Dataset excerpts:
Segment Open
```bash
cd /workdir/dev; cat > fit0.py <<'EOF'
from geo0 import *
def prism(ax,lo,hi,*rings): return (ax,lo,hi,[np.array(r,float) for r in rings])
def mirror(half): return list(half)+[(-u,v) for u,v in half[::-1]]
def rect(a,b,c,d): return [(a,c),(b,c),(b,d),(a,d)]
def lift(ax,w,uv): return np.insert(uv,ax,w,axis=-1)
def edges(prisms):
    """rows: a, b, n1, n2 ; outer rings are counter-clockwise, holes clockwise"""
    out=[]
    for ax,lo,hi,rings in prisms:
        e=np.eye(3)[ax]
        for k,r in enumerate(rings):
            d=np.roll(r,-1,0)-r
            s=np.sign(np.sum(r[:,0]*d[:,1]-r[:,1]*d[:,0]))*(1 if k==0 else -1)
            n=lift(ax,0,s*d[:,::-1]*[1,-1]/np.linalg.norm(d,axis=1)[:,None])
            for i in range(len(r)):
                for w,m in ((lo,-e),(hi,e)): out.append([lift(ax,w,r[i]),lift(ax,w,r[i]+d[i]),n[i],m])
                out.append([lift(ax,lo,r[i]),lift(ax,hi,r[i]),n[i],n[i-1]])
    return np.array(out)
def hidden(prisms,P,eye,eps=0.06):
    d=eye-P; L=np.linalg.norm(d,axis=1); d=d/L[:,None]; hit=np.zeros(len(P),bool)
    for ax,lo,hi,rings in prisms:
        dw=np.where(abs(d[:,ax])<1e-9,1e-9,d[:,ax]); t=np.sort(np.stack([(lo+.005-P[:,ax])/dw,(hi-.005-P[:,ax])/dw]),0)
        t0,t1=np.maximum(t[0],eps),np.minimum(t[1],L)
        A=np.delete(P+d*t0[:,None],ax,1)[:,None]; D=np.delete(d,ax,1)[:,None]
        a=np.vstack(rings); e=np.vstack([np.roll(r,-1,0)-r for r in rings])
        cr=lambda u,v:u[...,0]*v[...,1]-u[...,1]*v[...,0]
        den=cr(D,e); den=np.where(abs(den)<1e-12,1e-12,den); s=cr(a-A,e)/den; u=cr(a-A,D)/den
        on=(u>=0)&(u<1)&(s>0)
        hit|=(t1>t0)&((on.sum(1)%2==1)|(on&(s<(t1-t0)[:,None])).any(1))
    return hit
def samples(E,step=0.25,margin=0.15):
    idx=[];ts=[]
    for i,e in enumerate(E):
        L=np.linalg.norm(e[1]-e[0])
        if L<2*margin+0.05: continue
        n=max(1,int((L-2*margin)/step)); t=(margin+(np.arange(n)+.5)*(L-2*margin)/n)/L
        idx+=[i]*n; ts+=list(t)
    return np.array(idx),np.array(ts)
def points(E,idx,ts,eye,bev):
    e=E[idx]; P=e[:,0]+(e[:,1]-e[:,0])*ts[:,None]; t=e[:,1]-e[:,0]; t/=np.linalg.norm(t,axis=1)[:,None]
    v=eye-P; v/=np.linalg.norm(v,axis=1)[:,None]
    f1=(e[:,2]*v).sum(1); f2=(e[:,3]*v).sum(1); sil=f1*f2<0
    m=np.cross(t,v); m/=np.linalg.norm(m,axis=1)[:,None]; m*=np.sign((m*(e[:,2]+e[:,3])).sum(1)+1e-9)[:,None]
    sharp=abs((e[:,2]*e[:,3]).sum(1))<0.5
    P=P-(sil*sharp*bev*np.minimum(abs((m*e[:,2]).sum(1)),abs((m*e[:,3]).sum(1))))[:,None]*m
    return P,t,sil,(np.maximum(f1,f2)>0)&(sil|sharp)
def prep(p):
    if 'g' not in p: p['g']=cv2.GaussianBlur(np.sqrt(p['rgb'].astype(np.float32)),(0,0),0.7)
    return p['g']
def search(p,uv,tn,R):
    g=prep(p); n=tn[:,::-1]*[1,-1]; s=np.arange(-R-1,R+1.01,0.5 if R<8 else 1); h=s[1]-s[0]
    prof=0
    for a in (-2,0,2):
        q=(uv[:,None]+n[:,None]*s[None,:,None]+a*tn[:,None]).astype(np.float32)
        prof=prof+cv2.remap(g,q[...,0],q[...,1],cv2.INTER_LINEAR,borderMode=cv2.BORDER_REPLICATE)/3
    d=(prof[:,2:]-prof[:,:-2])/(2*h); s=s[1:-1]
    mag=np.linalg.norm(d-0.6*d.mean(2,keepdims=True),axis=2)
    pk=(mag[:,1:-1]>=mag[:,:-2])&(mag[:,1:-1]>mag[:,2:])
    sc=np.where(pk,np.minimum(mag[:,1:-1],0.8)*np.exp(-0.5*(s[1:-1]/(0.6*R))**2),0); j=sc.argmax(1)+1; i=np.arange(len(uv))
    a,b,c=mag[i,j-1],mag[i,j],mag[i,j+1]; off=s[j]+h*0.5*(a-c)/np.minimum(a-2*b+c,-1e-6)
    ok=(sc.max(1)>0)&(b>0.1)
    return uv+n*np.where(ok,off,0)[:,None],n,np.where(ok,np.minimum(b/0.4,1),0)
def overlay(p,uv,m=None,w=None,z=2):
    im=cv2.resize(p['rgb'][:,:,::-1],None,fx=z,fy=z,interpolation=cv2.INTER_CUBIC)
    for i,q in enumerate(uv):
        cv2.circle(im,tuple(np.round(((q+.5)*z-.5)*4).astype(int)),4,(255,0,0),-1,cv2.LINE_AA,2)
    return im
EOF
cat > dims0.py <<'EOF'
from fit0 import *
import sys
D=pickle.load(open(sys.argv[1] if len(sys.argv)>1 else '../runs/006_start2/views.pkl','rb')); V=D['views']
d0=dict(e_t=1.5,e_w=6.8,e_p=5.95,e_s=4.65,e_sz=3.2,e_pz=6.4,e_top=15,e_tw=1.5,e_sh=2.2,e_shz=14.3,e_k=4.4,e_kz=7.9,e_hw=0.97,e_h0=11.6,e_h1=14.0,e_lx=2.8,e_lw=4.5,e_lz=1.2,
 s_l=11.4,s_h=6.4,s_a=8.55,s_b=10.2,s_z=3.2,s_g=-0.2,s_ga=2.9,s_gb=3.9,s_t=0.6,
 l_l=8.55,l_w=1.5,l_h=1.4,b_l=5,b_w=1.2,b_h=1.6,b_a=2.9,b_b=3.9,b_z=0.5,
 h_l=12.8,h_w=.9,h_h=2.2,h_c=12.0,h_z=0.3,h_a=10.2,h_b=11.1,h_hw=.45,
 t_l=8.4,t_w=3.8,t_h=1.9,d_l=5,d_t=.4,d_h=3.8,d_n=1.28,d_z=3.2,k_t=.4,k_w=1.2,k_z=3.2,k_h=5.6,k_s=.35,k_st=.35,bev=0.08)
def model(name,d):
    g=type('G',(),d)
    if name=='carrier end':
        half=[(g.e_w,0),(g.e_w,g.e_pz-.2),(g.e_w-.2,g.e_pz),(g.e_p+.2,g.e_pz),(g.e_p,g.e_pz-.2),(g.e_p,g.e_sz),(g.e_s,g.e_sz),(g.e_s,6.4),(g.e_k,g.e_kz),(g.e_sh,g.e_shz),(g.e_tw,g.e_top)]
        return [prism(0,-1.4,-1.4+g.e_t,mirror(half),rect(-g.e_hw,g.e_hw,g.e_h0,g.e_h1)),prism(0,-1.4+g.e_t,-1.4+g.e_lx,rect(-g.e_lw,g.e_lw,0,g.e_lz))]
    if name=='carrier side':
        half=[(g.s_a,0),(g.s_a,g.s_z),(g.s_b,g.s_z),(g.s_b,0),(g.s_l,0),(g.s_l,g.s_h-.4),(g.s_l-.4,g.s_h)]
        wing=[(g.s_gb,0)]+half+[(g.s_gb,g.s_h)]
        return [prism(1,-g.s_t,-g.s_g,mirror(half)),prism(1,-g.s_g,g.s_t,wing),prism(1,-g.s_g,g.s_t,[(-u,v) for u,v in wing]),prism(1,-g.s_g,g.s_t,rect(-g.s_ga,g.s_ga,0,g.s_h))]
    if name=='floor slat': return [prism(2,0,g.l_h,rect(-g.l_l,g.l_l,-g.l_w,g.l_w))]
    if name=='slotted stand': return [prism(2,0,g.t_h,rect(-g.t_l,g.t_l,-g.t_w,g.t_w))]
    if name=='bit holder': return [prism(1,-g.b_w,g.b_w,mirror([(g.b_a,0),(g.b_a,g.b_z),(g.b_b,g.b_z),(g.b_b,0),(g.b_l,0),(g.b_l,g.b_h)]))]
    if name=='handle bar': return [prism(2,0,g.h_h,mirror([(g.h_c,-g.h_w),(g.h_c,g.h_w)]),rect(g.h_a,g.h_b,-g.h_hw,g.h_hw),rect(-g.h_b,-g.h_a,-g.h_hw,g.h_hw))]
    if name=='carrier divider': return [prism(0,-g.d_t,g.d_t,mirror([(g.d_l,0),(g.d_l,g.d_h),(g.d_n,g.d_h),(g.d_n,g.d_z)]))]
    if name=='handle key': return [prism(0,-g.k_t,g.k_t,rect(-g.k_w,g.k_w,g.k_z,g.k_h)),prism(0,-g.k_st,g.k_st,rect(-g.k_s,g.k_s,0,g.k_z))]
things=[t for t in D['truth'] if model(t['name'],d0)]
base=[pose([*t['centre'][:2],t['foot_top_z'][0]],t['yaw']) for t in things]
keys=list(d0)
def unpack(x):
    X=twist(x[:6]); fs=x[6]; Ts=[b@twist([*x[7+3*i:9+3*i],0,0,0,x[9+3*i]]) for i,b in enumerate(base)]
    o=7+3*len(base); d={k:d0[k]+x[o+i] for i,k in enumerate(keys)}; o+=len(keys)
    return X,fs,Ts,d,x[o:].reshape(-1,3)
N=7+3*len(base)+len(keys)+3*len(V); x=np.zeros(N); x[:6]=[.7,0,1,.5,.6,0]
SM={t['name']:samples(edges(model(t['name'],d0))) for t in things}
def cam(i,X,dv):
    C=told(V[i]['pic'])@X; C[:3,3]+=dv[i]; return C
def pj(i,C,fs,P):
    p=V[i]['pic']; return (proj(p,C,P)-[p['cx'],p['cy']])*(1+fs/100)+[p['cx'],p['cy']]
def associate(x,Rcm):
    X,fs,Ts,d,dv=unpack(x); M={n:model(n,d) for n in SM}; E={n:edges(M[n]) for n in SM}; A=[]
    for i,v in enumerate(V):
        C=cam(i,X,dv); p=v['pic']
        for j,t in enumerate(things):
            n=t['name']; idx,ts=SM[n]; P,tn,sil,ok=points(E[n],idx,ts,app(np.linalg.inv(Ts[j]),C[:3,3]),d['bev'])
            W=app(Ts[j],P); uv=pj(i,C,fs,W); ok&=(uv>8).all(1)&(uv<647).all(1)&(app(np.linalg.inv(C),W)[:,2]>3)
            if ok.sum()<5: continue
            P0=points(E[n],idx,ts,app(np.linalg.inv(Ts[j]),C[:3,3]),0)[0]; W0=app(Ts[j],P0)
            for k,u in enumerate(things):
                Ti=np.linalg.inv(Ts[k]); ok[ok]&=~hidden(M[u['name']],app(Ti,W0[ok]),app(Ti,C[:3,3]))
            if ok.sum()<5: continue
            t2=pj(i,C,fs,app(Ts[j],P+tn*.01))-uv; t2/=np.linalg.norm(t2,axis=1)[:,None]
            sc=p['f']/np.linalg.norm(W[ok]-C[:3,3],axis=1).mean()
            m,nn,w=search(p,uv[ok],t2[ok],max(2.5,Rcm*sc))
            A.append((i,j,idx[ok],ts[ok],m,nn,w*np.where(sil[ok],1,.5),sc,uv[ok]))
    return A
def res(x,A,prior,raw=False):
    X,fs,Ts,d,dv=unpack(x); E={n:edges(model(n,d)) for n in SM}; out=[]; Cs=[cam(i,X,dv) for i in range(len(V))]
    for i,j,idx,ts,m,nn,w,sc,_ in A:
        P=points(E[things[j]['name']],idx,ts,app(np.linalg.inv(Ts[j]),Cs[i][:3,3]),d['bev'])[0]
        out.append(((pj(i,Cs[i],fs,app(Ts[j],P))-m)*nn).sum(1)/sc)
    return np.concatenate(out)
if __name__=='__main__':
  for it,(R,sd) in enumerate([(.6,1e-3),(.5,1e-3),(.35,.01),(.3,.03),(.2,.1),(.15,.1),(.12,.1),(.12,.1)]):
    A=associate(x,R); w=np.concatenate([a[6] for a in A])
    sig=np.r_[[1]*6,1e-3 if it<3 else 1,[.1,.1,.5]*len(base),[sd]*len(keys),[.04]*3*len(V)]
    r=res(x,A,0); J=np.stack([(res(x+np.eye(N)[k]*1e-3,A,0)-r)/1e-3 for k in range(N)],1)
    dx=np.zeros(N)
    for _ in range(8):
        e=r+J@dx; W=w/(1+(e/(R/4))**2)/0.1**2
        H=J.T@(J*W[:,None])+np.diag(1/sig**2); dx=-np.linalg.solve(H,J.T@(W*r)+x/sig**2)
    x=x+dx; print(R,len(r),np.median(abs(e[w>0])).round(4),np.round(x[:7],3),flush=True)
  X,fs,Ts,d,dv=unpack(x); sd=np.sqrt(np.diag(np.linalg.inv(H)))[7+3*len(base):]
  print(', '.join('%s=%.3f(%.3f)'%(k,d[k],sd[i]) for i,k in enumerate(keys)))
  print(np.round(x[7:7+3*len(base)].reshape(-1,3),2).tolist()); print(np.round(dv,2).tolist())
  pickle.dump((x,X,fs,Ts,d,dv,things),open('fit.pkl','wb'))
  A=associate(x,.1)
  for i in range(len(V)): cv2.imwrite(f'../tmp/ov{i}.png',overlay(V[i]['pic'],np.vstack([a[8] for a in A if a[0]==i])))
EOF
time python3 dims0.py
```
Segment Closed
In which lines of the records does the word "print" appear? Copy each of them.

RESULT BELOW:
    x=x+dx; print(R,len(r),np.median(abs(e[w>0])).round(4),np.round(x[:7],3),flush=True)
  print(', '.join('%s=%.3f(%.3f)'%(k,d[k],sd[i]) for i,k in enumerate(keys)))
  print(np.round(x[7:7+3*len(base)].reshape(-1,3),2).tolist()); print(np.round(dv,2).tolist())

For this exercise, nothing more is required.